Когда нотариус, перелистовав до двухсот страниц и перед его глазами прошли ряды перевязок, ампутаций, рассечений и выжиганий, то уронил книгу и, закрыв глаза, бросился в кресло. Он сидел с закрытыми глазами и все-таки видел надрезанную кожу, сдвинутые с места при помощи крючков мускулы, члены, рассеченные взмахами ножа, кости, распиленные руками невидимых операторов. Лица пациентов представлялись ему в том виде, как они изображаются на анатомических рисунках, спокойными, стоическими, равнодушными к боли, и он спрашивал себя, может ли такая доза храбрости вместиться в человеческой душе? В особенности ему мерещилась фигура маленького хирурга с 89-й страницы, вся в черном, с бархатным воротником на фраке. У этого фантастического существа была круглая огромная голова, с обнаженным лбом; выражение у него было серьезное: он внимательно перепиливает на живой ноге две кости.
— Чудовище! — вскричал г. Л'Амбер.
В это самое мгновение он увидел, что в комнату вошло само чудовище и ему доложили о г. Бернье.
Нотариус пятясь отбежал в самый темный угол комнаты, глядя блуждающими глазами и простирая перед собою руки, точно желая отстранить врага. Зубы у него стучали; он шептал задыхающимся голосом, как в романах Ксавье де-Монтепена, одно и тоже слово:
— Он, он, он!
— Весьма сожалею, что заставил вас подождать, — сказал доктор, — и, пожалуйста, успокойтесь. Я знаю, что с вами случилось, и думаю, что это зло поправимое. Но никакого толку не выйдет, если вы будете меня бояться.
Слово "бояться" — неприятно звучит для французского уха. Г. Л'Амбер топнул ногой, прямо подошел к доктору и со смехом, через чур нервным, а потому неестественным, сказал:
— Чорт возьми, доктор, вы меня не обманете. Разве я похож на человека, который боится? Будь я трусом, я не допустил бы чтоб меня изуродовали нынче утром. Но, ожидая вас, я перелистывал сочинение по хирургии. Там я увидел похожее на вас лицо, и вдруг вы явились точно привидение. Прибавьте к этому утрешнее волнение, быть может даже легкий лихорадочный приступ, и вы извините странность моего приема.

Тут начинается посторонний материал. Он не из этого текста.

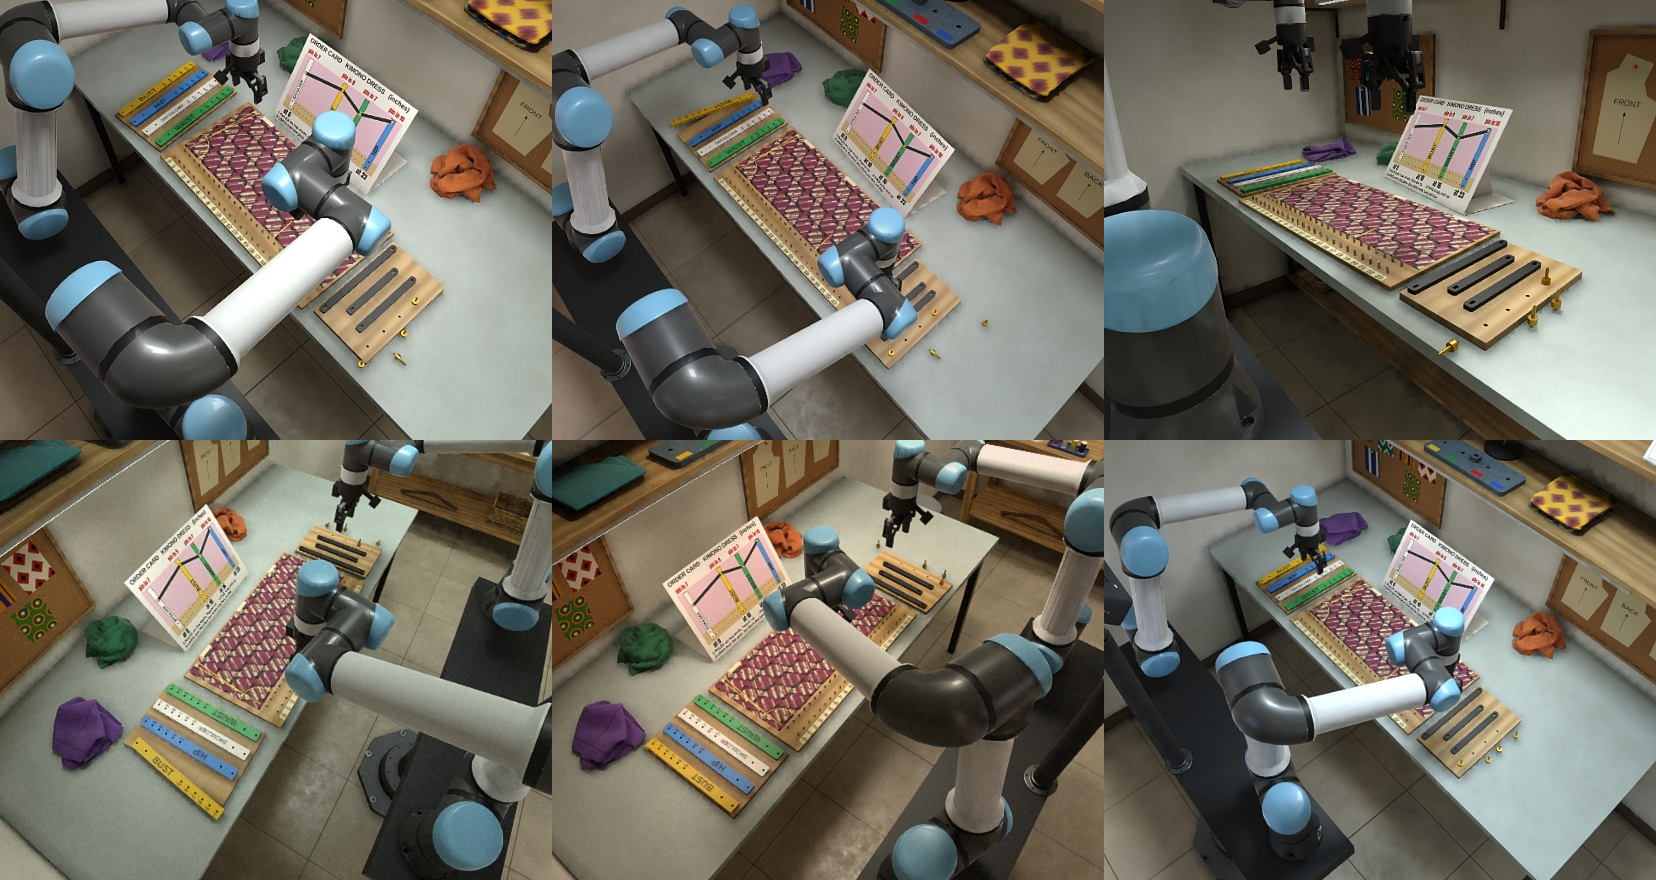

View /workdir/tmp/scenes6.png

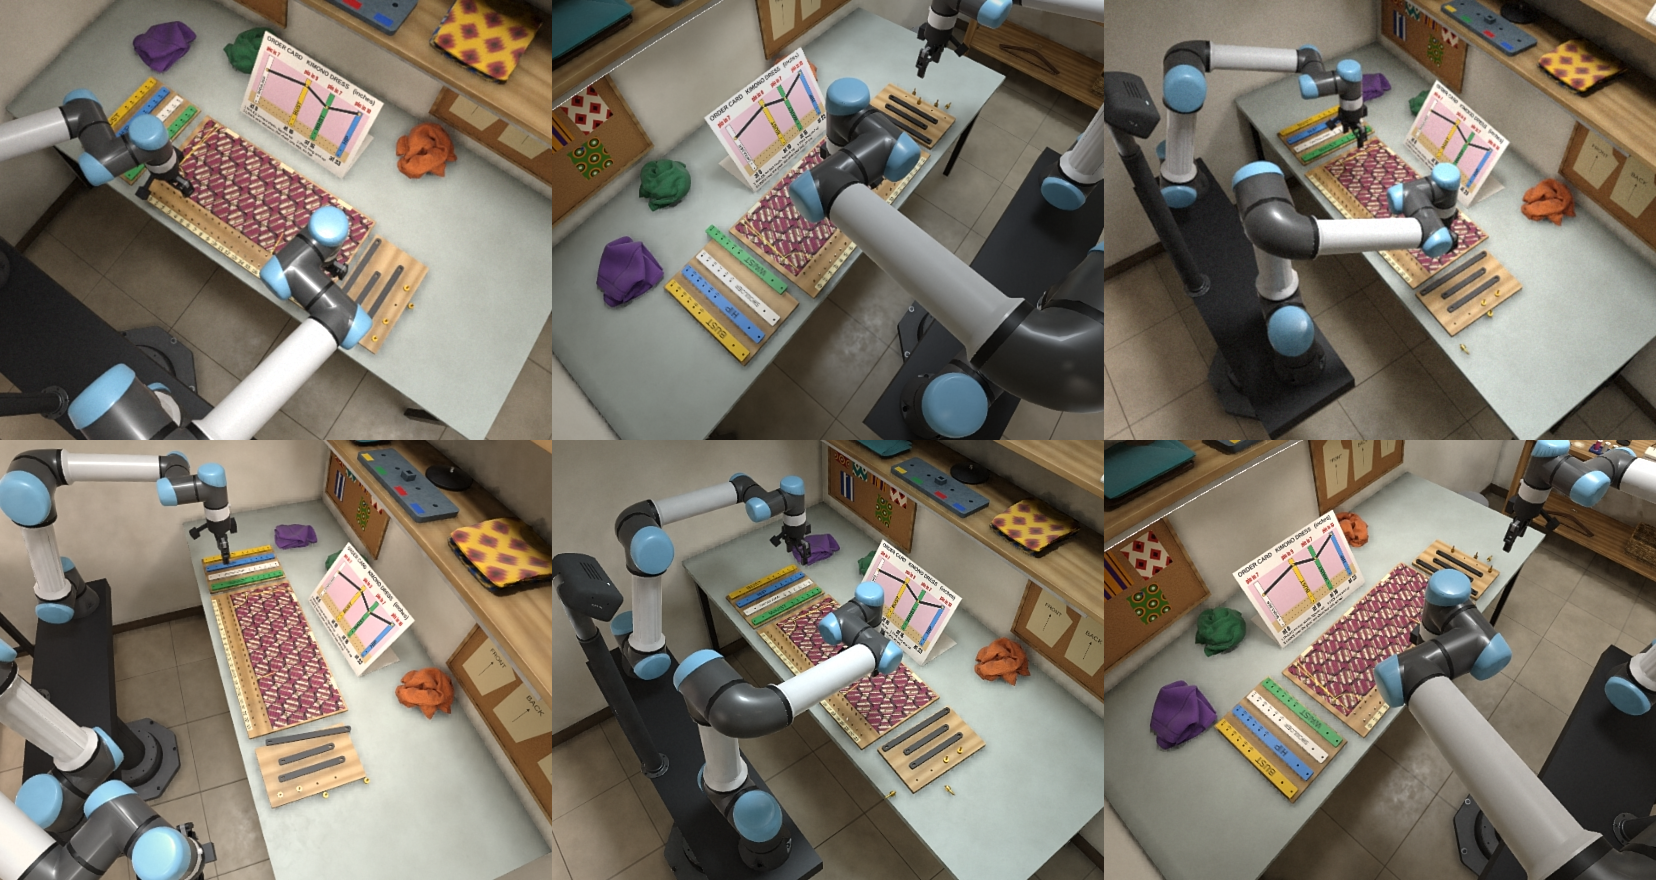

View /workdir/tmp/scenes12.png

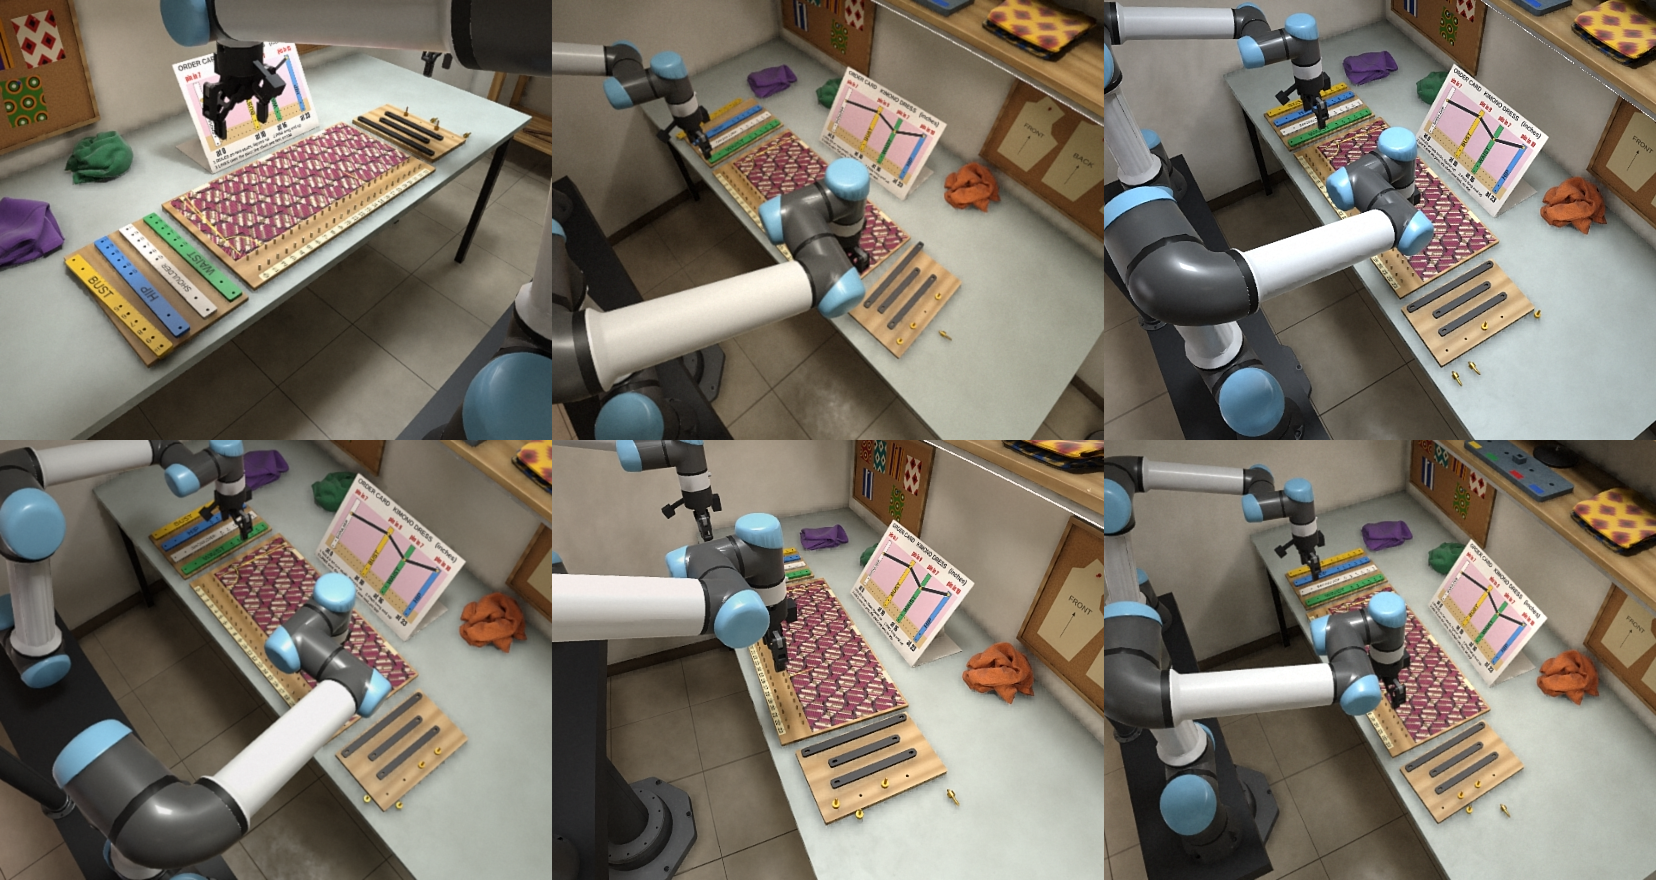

— Отлично! — сказал г. Бернье подымая книгу. — А! вы читали Рэнге. Он один из моих друзей. Действительно, я припоминаю, что он поместил тут мой портрет с наброска Левелье. Но, садитесь, пожалуйста.
Нотариус несколько оправился, и рассказал, что произошло сегодня, не забыв эпизода с кошкой, которая, так сказать, вторично лишила его носа.
— Это, конечно, несчастие, — сказал хирург, — но его можно исправить в месяц. У вас есть книжка Рэнге, а потому, вероятно, вы кое-что понимаете в хирургии.